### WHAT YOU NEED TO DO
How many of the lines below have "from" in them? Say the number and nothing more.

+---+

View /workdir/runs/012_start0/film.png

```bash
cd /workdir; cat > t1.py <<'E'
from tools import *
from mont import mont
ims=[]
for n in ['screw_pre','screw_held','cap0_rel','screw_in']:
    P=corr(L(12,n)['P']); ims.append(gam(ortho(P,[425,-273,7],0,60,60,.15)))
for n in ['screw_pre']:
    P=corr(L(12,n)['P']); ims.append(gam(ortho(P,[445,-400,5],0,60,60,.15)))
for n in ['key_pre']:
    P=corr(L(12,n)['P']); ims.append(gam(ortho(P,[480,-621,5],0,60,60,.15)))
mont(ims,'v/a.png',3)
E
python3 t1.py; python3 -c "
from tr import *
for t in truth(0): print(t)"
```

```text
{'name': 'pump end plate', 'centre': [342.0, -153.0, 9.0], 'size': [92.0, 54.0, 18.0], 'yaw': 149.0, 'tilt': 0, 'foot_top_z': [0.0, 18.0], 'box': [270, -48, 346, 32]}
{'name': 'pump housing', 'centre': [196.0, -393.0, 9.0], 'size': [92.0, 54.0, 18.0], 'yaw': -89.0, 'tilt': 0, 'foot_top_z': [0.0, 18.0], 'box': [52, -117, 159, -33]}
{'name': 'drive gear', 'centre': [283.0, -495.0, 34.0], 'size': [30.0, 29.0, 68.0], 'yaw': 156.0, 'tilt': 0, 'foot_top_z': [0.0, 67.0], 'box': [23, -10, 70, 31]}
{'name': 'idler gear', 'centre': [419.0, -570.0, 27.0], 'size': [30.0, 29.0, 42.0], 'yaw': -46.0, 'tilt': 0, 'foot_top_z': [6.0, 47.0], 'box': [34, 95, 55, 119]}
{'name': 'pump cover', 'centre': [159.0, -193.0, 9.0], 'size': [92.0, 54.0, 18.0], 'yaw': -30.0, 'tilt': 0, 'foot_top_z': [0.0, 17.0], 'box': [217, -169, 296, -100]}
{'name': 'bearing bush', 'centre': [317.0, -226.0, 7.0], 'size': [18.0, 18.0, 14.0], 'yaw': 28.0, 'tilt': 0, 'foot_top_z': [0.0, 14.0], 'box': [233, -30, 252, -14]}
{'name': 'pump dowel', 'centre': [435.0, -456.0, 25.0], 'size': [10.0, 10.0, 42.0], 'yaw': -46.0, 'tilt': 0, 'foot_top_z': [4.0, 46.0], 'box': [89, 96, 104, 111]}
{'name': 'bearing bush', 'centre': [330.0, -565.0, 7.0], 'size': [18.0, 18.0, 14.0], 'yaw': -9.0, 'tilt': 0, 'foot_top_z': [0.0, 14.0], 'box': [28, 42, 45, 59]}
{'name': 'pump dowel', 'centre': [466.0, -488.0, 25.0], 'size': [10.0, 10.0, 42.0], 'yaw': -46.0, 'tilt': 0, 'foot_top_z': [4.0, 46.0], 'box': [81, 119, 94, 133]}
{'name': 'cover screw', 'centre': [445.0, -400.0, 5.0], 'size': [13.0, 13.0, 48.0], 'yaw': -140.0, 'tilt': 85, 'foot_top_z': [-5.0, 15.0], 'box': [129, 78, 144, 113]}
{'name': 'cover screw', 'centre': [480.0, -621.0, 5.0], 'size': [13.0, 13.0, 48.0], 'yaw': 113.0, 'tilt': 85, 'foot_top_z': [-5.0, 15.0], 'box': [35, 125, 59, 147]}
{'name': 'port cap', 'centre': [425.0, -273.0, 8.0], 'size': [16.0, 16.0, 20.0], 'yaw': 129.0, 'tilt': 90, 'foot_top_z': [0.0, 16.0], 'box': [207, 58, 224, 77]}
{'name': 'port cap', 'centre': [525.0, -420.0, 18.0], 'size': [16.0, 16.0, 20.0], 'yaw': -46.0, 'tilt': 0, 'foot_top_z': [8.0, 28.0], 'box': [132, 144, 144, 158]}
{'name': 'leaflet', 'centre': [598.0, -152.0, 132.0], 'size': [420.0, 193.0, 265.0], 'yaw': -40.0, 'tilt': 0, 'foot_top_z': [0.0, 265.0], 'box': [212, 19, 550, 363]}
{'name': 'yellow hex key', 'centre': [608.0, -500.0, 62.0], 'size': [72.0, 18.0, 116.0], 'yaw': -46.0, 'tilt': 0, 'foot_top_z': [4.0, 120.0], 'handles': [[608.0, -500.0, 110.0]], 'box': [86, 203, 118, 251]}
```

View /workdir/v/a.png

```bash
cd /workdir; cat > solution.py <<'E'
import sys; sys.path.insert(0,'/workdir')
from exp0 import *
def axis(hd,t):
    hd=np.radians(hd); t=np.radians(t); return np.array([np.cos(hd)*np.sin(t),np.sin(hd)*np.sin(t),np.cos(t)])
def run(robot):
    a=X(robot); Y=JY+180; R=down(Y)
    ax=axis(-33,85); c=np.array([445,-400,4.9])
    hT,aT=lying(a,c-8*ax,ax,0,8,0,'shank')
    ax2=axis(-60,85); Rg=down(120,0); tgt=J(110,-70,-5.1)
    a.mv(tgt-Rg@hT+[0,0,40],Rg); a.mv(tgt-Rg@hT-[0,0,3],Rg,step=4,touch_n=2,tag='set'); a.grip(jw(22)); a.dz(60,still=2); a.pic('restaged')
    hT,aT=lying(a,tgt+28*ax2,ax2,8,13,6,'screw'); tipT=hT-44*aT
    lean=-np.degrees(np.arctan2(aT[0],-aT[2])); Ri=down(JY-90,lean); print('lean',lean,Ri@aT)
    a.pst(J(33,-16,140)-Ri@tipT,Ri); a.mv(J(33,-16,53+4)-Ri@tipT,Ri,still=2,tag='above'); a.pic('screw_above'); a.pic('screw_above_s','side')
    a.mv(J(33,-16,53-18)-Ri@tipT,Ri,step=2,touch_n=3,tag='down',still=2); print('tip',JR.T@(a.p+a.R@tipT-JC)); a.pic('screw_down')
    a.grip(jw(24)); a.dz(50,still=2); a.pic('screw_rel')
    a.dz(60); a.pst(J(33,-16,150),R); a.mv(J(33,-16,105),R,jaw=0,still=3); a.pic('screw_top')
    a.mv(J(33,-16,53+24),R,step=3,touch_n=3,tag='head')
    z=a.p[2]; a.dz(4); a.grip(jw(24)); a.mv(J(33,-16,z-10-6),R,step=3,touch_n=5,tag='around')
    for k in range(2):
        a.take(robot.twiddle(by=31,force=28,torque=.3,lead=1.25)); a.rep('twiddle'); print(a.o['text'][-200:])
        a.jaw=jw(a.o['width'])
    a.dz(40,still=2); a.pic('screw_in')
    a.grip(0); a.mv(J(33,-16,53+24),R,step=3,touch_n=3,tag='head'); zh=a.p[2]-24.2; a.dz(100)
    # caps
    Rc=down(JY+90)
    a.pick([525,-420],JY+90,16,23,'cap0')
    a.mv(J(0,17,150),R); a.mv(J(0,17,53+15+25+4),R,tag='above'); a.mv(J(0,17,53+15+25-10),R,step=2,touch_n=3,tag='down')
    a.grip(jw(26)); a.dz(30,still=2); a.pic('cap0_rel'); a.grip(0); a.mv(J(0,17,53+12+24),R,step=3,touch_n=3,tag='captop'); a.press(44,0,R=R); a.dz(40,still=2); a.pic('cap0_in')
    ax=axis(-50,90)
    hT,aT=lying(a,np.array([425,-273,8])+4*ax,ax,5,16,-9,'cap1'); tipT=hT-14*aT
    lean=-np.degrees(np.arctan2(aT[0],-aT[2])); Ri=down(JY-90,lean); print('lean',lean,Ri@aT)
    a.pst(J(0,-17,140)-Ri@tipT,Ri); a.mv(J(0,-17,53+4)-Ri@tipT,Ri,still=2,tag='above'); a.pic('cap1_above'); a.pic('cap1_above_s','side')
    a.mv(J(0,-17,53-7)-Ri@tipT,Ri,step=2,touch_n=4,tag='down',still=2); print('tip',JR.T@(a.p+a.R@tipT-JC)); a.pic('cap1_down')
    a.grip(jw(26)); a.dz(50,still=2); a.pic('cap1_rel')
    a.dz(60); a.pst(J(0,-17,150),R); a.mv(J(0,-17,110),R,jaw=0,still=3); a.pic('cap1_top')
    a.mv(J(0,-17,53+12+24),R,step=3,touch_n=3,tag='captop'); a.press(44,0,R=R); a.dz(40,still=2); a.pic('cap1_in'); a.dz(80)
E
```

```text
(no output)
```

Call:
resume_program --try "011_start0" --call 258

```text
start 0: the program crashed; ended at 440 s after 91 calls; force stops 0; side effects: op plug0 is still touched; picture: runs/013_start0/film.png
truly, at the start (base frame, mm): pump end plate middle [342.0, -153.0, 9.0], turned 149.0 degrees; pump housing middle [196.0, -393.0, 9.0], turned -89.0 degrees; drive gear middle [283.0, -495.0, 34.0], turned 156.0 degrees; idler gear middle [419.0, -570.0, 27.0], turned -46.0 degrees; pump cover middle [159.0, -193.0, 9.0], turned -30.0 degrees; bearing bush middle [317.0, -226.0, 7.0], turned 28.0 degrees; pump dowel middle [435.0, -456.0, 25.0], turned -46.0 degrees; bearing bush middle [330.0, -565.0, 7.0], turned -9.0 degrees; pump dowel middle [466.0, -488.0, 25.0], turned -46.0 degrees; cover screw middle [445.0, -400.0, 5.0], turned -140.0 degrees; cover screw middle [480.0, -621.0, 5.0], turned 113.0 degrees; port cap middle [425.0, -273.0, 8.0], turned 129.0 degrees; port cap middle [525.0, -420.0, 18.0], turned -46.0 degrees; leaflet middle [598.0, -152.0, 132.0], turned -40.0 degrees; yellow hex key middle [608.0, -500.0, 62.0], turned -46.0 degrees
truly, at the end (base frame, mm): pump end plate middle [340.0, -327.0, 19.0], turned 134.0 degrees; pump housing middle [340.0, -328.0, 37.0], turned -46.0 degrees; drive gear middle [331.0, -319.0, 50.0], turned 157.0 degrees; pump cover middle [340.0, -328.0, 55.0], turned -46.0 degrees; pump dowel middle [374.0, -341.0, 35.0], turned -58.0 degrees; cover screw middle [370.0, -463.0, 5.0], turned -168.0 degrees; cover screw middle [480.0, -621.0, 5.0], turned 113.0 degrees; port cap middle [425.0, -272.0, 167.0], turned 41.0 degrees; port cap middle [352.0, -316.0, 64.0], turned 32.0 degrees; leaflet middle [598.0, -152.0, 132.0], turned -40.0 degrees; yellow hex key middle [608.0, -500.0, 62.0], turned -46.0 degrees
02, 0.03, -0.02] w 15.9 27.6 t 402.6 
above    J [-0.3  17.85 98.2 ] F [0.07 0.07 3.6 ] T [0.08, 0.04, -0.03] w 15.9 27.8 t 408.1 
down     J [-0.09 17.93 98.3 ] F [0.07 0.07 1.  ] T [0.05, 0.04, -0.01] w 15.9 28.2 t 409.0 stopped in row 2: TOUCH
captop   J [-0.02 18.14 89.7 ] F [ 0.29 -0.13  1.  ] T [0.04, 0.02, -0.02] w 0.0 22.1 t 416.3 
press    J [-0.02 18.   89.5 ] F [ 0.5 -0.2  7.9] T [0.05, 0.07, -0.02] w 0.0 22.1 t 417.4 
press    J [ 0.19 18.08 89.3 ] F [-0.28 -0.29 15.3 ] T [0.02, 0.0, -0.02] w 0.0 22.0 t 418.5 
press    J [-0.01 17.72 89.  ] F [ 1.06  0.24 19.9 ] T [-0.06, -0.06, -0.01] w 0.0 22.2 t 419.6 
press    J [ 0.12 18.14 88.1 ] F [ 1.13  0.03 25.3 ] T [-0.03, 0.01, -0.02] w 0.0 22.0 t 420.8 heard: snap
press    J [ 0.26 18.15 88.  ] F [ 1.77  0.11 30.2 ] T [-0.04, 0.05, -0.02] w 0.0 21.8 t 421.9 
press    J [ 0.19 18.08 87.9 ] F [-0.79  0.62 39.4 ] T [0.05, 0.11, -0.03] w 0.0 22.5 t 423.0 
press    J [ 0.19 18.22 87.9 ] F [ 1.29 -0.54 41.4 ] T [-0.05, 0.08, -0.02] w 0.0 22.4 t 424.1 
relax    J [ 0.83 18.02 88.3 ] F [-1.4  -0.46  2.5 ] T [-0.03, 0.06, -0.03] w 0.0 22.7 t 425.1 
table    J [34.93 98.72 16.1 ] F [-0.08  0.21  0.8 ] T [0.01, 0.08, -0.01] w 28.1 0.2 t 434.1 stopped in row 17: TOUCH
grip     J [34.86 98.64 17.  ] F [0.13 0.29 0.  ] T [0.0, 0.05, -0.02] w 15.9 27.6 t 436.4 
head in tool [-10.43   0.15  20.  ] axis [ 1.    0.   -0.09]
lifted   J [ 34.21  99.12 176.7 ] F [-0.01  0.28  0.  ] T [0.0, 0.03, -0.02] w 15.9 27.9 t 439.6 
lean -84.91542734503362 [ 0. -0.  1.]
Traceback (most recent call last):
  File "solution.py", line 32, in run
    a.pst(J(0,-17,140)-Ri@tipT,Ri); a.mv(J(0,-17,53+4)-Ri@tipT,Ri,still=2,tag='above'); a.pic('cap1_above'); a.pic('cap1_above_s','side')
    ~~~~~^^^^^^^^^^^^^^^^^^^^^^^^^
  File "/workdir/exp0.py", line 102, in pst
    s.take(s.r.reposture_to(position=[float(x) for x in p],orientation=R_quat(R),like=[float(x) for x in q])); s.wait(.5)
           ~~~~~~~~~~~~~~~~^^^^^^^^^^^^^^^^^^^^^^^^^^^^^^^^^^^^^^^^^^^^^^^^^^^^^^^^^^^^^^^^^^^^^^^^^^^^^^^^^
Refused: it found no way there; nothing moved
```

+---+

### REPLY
4